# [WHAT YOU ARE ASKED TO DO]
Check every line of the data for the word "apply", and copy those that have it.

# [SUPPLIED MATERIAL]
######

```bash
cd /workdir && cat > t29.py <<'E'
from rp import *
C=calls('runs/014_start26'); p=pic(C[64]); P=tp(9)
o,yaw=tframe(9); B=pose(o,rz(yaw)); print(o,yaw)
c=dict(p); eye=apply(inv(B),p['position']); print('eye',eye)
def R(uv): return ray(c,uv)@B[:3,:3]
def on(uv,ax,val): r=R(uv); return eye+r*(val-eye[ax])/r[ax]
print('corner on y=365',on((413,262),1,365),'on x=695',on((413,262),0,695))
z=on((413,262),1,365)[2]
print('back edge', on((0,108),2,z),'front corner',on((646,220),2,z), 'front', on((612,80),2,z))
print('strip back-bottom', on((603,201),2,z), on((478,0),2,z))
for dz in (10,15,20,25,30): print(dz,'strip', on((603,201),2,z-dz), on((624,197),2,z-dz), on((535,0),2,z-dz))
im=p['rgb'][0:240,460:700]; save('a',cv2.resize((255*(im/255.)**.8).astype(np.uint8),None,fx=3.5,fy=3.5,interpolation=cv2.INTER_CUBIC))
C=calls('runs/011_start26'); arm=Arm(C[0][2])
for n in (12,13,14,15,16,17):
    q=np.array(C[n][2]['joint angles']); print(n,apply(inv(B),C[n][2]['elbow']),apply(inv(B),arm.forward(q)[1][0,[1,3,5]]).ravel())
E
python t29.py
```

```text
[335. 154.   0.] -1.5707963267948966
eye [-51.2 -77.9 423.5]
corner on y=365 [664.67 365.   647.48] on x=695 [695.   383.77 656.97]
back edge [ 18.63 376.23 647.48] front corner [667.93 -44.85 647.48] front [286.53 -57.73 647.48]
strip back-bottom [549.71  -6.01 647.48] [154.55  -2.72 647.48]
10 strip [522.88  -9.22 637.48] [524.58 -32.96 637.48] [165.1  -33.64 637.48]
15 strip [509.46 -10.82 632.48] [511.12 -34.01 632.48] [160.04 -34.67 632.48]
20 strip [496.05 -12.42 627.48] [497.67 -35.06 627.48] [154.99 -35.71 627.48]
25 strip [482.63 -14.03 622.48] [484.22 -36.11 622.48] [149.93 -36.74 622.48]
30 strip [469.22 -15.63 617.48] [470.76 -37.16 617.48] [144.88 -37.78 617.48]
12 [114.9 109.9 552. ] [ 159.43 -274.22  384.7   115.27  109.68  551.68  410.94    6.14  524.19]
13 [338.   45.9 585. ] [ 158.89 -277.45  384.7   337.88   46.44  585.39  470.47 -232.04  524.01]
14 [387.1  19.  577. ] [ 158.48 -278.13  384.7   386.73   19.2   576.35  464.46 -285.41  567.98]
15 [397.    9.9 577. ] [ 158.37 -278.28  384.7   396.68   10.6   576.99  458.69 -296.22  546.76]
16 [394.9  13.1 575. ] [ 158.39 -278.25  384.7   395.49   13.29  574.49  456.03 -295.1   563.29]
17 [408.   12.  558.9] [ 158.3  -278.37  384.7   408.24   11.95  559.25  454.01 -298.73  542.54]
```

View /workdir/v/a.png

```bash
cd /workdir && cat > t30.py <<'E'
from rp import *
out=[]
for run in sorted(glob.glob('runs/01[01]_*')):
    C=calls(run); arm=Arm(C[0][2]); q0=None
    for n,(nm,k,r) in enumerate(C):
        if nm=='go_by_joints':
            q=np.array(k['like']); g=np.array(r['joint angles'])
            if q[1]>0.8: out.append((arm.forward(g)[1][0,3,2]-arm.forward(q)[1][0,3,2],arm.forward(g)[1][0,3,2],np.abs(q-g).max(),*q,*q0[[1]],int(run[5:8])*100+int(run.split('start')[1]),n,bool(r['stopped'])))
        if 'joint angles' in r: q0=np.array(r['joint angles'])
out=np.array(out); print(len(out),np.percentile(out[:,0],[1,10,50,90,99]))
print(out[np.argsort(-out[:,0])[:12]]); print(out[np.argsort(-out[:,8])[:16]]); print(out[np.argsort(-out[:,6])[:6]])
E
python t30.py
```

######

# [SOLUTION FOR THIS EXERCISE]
c=dict(p); eye=apply(inv(B),p['position']); print('eye',eye)
    q=np.array(C[n][2]['joint angles']); print(n,apply(inv(B),C[n][2]['elbow']),apply(inv(B),arm.forward(q)[1][0,[1,3,5]]).ravel())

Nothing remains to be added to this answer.